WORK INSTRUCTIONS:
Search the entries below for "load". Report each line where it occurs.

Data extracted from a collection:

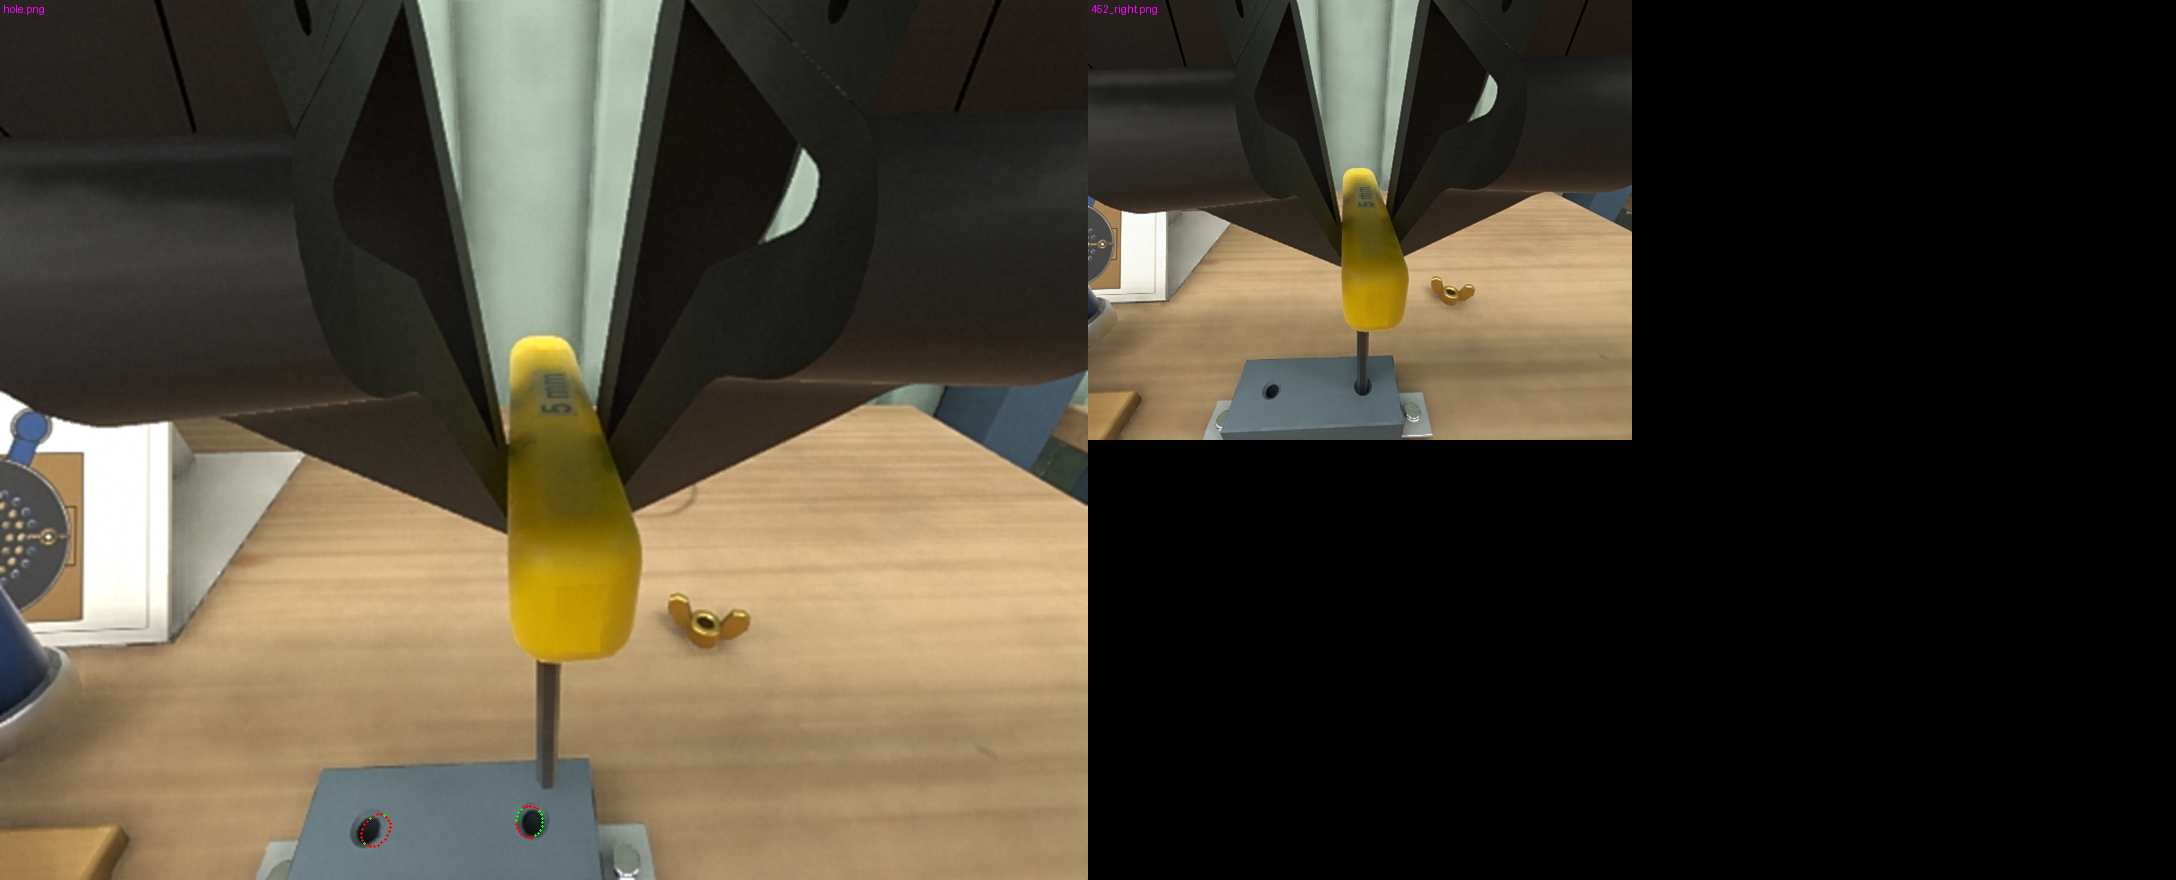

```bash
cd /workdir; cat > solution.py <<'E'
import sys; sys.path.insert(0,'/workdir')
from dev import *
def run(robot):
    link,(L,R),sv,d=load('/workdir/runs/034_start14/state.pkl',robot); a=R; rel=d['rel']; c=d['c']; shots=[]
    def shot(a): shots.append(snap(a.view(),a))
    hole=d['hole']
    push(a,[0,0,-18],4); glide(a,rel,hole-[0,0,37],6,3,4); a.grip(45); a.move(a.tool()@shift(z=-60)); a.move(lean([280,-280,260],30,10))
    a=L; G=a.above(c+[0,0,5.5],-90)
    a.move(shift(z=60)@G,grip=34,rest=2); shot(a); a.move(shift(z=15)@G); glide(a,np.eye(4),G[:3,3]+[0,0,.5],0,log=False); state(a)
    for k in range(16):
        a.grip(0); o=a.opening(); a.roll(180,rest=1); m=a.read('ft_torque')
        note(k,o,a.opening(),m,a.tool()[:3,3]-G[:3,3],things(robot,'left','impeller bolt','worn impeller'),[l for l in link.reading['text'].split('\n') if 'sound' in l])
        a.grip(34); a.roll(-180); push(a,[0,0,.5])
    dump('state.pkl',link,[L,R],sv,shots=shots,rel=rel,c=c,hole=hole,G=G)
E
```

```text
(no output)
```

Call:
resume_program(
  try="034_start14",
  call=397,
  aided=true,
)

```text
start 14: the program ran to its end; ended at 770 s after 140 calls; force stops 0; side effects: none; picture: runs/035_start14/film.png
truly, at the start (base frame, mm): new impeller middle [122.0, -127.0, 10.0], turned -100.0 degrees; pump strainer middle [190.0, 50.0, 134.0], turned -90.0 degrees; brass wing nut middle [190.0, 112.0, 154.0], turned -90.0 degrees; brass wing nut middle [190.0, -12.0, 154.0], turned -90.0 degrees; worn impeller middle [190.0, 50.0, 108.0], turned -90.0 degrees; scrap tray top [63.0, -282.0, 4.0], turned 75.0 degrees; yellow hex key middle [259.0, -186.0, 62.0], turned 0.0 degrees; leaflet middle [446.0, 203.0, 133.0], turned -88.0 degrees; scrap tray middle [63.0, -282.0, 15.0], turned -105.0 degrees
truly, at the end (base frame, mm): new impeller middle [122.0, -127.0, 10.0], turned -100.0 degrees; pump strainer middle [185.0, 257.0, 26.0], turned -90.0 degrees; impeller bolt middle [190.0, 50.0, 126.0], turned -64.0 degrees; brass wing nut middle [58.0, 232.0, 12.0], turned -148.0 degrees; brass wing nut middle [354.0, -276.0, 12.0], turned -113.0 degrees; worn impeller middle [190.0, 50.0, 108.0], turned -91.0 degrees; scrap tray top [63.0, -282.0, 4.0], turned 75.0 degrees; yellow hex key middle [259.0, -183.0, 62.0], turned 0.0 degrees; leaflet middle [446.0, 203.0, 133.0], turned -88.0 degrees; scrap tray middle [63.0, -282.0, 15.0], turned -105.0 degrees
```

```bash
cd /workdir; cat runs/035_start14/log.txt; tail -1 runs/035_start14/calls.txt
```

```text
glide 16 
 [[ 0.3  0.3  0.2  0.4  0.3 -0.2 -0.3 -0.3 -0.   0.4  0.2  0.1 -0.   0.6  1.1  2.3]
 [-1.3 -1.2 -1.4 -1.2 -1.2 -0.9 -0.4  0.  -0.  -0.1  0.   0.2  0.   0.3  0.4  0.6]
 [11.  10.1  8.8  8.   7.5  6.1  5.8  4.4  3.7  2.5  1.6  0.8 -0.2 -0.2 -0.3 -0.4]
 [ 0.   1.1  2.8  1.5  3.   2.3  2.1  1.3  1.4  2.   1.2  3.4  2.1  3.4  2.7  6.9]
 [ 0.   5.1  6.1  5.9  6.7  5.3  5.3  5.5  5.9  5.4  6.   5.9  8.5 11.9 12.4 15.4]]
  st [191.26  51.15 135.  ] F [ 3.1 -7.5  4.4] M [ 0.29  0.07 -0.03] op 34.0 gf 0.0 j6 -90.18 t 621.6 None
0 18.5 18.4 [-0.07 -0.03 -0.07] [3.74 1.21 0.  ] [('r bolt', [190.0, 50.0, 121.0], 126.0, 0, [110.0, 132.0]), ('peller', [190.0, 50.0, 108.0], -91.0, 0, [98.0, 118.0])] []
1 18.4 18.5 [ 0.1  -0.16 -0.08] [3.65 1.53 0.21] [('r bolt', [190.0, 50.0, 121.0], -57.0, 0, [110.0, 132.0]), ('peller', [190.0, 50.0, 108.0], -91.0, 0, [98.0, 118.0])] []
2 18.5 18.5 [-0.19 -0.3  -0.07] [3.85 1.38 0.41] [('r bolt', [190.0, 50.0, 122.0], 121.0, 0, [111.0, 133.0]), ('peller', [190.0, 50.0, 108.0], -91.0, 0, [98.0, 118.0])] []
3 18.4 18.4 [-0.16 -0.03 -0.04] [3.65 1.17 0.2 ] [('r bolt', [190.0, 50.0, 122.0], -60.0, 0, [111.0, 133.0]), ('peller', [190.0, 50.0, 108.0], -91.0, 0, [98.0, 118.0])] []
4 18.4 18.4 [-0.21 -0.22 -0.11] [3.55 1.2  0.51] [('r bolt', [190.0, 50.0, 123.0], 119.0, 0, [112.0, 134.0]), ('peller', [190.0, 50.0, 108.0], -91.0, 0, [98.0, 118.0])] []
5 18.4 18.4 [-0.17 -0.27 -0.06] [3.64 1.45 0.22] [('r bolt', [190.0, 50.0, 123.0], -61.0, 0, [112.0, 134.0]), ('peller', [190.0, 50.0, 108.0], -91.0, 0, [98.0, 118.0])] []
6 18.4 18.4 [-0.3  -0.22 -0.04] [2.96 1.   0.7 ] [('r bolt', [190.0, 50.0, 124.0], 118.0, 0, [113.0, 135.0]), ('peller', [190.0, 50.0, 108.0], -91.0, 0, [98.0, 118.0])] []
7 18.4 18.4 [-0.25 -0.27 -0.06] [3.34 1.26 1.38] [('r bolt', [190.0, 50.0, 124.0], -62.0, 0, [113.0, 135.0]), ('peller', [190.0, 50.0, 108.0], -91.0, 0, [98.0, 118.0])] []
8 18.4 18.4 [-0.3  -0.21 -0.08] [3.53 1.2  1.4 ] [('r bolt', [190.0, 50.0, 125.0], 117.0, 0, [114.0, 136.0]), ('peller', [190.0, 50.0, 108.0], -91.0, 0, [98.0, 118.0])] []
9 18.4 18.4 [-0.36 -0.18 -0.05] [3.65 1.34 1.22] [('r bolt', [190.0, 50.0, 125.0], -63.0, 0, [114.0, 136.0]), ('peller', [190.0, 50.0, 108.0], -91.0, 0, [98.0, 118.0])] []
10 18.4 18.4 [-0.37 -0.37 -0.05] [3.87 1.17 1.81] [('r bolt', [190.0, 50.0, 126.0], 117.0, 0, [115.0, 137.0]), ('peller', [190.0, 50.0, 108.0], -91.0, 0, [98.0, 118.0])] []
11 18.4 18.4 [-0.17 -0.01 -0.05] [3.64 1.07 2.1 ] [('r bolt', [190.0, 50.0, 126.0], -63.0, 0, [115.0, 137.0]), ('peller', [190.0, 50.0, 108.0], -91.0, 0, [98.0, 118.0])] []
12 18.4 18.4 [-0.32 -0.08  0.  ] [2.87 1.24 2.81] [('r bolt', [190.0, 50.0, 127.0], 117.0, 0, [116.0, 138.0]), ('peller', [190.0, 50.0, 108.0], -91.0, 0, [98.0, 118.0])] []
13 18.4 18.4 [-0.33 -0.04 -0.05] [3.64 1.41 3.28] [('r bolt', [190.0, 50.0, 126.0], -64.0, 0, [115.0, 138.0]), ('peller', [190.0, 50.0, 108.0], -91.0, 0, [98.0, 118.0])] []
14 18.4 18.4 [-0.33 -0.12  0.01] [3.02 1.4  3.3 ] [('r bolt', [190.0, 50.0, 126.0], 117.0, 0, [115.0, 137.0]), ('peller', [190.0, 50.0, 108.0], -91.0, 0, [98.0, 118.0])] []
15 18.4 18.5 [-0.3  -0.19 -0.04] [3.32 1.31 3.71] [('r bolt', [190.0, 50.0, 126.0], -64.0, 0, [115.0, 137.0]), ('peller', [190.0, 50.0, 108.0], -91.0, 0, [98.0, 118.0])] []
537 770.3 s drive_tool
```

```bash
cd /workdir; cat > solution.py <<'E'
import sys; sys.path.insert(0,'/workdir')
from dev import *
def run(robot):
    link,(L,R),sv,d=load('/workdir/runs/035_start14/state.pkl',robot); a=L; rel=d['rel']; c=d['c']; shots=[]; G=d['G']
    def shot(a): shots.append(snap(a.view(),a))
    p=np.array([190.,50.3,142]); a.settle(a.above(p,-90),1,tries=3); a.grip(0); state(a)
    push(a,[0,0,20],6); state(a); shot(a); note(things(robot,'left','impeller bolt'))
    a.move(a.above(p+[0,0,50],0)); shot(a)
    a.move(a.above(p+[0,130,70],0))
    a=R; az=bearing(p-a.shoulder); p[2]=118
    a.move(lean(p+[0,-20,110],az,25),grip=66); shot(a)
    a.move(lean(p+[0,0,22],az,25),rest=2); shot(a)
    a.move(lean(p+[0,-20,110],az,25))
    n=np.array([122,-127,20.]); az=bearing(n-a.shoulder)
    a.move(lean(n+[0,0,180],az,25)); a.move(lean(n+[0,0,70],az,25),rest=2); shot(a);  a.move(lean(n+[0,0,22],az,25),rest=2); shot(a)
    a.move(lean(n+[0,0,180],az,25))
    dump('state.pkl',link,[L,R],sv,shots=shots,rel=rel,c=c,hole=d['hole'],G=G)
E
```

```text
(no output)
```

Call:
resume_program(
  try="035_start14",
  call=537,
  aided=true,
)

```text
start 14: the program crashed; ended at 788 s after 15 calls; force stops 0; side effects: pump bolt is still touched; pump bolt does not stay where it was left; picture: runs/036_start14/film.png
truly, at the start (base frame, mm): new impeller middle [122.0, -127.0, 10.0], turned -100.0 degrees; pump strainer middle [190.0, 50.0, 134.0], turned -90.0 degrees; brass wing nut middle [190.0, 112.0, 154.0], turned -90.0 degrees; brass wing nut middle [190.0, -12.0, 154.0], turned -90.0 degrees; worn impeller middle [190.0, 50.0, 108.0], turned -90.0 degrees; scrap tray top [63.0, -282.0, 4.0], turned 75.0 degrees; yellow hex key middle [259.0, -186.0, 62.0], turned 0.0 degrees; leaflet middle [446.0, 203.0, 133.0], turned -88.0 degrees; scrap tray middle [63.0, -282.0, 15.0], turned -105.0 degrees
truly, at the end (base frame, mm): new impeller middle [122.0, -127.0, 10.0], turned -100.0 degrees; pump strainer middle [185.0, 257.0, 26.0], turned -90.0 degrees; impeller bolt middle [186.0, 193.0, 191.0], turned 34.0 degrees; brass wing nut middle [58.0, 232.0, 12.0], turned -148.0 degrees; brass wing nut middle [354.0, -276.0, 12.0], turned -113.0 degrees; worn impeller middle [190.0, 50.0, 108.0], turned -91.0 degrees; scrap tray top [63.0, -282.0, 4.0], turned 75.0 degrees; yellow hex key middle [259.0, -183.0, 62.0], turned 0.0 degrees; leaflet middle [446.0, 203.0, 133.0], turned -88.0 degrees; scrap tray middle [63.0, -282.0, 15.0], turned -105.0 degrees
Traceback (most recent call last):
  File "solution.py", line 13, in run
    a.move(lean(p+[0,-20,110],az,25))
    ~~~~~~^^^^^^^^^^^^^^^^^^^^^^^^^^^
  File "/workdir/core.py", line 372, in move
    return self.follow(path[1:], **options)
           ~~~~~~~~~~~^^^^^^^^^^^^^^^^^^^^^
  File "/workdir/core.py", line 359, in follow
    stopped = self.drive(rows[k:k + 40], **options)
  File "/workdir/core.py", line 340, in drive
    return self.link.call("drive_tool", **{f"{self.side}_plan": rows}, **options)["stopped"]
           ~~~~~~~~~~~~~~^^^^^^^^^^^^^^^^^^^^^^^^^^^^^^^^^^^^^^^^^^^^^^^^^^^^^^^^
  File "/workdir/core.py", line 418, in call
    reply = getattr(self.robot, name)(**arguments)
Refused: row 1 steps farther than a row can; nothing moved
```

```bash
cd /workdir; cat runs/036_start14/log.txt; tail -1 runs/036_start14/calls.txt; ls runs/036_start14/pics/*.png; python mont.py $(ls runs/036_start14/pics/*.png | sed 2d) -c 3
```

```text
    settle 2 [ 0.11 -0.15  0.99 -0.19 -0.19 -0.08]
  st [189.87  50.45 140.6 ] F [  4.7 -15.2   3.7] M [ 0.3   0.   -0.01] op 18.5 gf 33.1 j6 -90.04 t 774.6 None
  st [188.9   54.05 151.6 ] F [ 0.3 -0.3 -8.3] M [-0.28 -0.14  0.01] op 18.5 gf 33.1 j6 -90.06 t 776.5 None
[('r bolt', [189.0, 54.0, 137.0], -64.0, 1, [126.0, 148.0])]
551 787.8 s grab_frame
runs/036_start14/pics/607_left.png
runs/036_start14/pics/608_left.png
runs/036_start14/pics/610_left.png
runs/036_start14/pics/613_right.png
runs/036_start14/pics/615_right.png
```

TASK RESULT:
    link,(L,R),sv,d=load('/workdir/runs/034_start14/state.pkl',robot); a=R; rel=d['rel']; c=d['c']; shots=[]
    link,(L,R),sv,d=load('/workdir/runs/035_start14/state.pkl',robot); a=L; rel=d['rel']; c=d['c']; shots=[]; G=d['G']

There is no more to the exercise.